DOBSON: (Singing) Well, first off, you gotta wanna get off bad enough to wanna get on in the first place.

NORA JONES: (Singing) And you better trust in your lady luck. Pray to God that she don't give up on you right now.

SASHA DOBSON AND NORA JONES: (Singing) Live fast, die young, bull rider, hey, hey.

NEARY: So you were just two country gals, huh?

DOBSON: Oh, my god.

(LAUGHTER)

DOBSON: It's funny, you know, when that came out just because I guess you could call us country gals, but boy, it's hilarious because it sure is a what I was raised singing, you know, or playing even. I mean, honestly, I think for me, country was maybe something that we embraced first because it's simple in its chord structure and, you know, you can dive in. That's part of the reason I love guitars, that I only guitar is that I only needed to know a chords.

(SOUNDBITE OF MUSIC)

DOBSON: (Singing) I want the sunshine around me always, swimming to a simple life, like my days of California.

NEARY: So this album is called "Aquarius." Why?

DOBSON: Well, my dad was an Aquarius. You know, I grew up in California so I definitely had some of that like new-agey(ph) stuff lingering. But I'm not like an astrology freak. You know, I think of the Age of Aquarius - a time of people coming together and evolving into a different awareness.

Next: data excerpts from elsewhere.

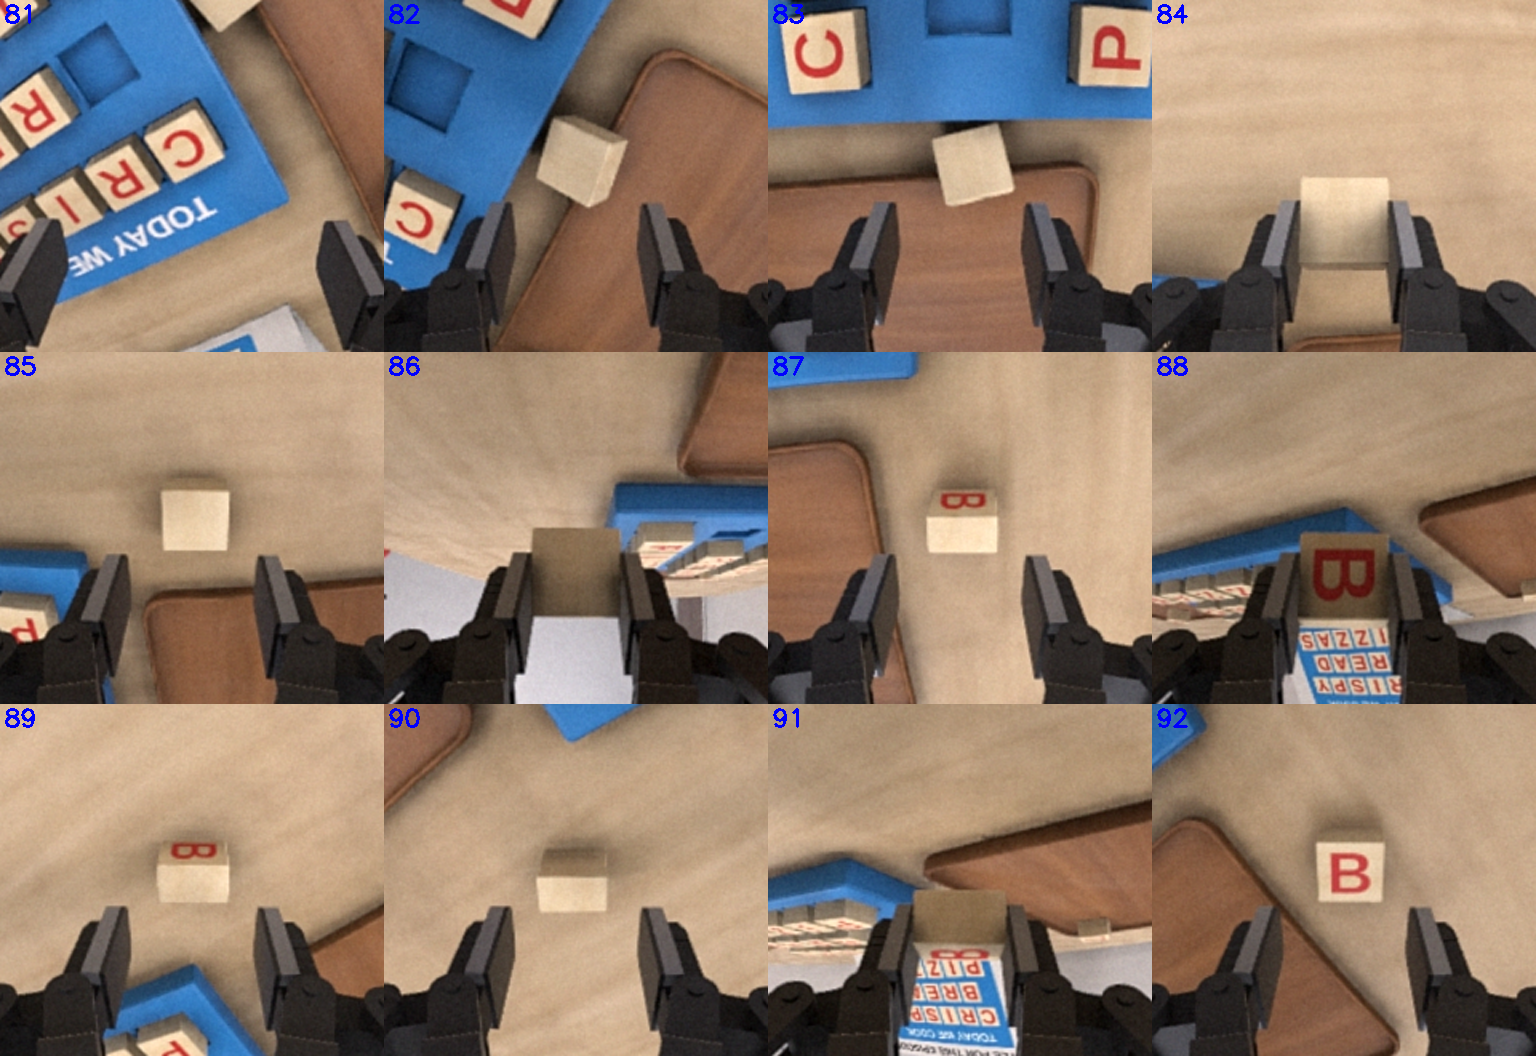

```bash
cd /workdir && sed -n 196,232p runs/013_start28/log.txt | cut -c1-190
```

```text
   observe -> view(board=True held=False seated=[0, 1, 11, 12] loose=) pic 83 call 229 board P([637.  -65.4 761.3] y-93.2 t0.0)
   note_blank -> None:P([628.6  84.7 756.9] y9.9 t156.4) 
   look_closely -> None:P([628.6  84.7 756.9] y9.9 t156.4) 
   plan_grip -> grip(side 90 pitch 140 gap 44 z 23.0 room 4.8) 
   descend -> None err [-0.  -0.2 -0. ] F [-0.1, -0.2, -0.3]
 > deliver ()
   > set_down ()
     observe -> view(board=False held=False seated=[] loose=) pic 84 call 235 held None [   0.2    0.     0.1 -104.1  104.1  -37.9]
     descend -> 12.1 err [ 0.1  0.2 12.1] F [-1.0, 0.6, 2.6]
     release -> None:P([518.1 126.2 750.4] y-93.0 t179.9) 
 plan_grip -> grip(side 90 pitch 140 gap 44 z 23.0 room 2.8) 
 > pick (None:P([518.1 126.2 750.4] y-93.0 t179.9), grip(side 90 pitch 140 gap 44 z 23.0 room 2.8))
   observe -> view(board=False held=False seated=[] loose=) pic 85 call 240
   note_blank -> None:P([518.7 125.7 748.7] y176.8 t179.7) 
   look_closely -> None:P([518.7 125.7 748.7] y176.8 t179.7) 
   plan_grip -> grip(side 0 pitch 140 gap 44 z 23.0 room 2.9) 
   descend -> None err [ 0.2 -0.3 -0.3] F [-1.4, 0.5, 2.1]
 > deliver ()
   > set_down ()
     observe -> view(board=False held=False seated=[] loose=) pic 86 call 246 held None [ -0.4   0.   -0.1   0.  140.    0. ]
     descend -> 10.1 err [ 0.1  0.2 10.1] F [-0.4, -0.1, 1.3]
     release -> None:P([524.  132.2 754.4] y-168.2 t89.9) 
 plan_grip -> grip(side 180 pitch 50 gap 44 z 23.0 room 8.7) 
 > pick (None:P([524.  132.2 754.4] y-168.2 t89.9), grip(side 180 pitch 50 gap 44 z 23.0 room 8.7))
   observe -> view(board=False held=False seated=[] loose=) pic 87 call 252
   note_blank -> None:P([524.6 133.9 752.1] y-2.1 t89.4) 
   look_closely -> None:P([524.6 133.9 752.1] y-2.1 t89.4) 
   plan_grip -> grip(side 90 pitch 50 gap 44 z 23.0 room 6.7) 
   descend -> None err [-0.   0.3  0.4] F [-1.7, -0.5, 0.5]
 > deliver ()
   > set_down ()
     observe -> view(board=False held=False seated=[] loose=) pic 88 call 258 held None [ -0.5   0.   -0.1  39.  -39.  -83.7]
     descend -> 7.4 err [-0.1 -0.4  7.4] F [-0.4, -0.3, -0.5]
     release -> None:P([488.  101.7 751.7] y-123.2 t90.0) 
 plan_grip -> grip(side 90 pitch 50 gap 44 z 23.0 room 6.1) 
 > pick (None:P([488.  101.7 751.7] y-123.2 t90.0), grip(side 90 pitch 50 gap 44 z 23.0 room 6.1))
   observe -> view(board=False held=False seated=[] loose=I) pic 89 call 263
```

And certainly, going back to my own personal experience of knowing my dad for a short period of time, I just felt like it made sense to call the record that.

NEARY: Well, good luck with your future evolution.

DOBSON: Thanks, man.

(LAUGHTER)

NEARY: Sasha Dobson, her new CD is called "Aquarius."

(SOUNDBITE OF MUSIC)

DOBSON: (Singing) Oh, Oh, oh...

NEARY: This is WEEKEND EDITION FROM NPR News. I'm Lynn Neary.